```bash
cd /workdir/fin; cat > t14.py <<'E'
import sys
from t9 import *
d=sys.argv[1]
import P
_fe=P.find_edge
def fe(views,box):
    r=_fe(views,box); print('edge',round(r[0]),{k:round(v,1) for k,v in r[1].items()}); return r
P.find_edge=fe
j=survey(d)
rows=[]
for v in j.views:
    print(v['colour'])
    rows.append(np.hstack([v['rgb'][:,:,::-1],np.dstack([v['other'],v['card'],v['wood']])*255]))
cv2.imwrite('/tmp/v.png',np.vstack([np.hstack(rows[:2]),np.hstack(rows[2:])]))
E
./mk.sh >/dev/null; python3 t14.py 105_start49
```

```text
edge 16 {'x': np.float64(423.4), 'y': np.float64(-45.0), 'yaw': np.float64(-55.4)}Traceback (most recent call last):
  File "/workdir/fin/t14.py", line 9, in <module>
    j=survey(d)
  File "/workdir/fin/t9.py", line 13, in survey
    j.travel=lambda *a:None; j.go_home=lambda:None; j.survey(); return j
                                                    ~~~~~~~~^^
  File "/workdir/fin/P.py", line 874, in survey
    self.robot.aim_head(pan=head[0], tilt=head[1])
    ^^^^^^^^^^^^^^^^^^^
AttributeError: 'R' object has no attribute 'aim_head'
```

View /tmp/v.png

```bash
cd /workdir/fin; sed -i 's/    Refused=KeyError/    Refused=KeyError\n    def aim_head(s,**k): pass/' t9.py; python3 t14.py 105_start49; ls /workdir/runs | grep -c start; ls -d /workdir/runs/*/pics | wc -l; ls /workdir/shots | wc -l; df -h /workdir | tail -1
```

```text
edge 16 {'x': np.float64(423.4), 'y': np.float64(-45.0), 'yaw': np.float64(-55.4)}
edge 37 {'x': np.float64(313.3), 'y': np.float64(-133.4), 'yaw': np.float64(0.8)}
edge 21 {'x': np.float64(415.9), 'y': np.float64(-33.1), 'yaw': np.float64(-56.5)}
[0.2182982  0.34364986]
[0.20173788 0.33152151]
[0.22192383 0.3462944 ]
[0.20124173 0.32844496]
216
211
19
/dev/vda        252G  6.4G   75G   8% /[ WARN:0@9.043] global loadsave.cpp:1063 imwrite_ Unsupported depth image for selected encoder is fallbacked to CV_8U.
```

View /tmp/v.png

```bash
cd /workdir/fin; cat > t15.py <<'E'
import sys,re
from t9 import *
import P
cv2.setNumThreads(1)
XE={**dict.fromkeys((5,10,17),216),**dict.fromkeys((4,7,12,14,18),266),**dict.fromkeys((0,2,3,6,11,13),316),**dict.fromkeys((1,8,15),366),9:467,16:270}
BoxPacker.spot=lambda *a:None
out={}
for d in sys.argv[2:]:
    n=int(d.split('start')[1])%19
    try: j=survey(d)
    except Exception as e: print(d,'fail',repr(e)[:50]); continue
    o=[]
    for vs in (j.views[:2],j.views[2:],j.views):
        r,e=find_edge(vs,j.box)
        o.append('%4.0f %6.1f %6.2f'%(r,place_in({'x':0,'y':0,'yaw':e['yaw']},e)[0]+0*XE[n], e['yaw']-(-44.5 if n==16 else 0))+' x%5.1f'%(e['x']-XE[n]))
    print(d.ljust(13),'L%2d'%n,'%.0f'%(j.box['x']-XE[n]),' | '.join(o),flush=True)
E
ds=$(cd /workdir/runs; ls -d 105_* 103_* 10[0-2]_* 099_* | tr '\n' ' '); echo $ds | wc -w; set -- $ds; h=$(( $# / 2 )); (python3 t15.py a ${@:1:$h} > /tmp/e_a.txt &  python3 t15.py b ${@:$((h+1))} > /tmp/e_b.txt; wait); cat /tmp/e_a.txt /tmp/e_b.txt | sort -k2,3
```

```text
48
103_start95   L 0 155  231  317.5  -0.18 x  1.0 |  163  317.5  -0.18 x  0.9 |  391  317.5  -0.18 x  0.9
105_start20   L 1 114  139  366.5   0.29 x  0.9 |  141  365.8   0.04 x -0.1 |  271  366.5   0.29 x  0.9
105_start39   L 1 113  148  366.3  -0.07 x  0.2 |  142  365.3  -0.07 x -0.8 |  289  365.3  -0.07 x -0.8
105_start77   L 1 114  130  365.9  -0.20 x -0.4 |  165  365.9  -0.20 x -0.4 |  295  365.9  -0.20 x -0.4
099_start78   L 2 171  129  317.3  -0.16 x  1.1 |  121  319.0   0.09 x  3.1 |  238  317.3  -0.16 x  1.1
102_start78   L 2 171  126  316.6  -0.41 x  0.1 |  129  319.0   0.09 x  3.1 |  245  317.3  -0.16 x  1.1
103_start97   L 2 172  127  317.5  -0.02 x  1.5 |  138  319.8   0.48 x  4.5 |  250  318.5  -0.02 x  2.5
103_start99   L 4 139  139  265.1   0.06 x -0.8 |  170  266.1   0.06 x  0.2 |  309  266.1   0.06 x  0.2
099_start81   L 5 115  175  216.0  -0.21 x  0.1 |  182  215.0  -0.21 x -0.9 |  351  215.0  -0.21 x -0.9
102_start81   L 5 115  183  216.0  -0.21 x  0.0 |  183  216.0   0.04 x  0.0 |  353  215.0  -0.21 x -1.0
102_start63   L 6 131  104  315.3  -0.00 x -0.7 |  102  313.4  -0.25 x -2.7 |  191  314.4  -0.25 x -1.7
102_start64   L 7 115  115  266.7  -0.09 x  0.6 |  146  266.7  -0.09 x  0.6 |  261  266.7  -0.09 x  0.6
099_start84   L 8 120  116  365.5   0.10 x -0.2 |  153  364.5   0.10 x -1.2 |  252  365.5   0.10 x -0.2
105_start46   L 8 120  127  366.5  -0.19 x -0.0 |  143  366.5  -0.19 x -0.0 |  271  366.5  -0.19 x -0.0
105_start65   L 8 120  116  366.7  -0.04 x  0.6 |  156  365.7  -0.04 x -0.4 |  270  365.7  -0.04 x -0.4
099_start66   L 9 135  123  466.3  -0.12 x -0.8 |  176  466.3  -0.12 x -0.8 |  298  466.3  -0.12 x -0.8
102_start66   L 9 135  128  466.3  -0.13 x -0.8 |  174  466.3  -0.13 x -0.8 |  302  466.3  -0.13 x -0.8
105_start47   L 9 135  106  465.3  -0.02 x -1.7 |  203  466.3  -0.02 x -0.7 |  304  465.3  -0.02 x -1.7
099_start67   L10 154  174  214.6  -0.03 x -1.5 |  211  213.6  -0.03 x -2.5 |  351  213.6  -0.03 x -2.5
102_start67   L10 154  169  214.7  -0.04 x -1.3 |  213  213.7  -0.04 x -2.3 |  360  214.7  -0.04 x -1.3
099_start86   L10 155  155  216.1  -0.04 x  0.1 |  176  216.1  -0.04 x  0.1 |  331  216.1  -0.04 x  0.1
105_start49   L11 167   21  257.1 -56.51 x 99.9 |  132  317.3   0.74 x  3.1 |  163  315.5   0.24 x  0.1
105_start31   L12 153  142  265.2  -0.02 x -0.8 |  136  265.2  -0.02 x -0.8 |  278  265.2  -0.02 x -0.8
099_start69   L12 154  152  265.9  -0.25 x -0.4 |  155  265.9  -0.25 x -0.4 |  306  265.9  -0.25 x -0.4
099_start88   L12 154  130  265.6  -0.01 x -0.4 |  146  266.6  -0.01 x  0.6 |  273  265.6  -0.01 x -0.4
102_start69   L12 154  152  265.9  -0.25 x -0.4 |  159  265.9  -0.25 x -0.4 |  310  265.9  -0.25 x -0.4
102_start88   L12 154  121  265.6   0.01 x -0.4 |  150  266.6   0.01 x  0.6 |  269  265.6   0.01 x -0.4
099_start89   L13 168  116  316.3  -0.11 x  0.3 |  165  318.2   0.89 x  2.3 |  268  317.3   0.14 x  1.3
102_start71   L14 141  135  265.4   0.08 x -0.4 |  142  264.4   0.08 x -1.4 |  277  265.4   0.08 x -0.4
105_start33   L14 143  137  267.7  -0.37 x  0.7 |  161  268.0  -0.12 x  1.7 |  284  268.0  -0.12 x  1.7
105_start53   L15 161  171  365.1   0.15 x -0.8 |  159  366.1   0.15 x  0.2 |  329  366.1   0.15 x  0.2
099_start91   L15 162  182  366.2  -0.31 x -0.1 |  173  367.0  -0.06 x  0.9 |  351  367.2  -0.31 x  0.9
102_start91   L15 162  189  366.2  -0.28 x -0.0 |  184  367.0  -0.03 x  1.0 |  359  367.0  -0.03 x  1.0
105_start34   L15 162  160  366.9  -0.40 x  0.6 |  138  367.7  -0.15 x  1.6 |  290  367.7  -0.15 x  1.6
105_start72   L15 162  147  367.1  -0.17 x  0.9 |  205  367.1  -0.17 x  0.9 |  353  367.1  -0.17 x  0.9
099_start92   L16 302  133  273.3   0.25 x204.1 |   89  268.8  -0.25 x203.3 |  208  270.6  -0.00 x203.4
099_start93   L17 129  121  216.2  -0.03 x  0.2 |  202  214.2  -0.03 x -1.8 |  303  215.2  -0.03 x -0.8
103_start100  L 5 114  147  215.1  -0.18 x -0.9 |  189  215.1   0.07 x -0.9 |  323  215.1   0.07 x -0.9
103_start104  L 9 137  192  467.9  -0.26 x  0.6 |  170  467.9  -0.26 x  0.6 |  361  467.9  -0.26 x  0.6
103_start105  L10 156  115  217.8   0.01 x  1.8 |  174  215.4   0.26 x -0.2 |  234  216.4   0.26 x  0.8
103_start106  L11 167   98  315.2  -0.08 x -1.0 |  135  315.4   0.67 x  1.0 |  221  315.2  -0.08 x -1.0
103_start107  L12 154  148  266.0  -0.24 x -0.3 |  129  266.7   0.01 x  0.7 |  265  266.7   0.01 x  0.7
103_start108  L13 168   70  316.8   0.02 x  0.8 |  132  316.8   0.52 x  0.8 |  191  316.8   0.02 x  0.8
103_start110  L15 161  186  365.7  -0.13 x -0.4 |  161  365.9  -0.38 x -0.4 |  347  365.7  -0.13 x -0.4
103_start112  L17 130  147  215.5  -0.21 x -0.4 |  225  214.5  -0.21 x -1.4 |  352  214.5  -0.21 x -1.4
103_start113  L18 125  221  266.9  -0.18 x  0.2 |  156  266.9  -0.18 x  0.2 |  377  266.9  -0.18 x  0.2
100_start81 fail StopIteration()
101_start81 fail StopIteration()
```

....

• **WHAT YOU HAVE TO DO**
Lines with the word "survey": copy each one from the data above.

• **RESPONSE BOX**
j=survey(d)
    j=survey(d)
  File "/workdir/fin/t9.py", line 13, in survey
    j.travel=lambda *a:None; j.go_home=lambda:None; j.survey(); return j
  File "/workdir/fin/P.py", line 874, in survey
    try: j=survey(d)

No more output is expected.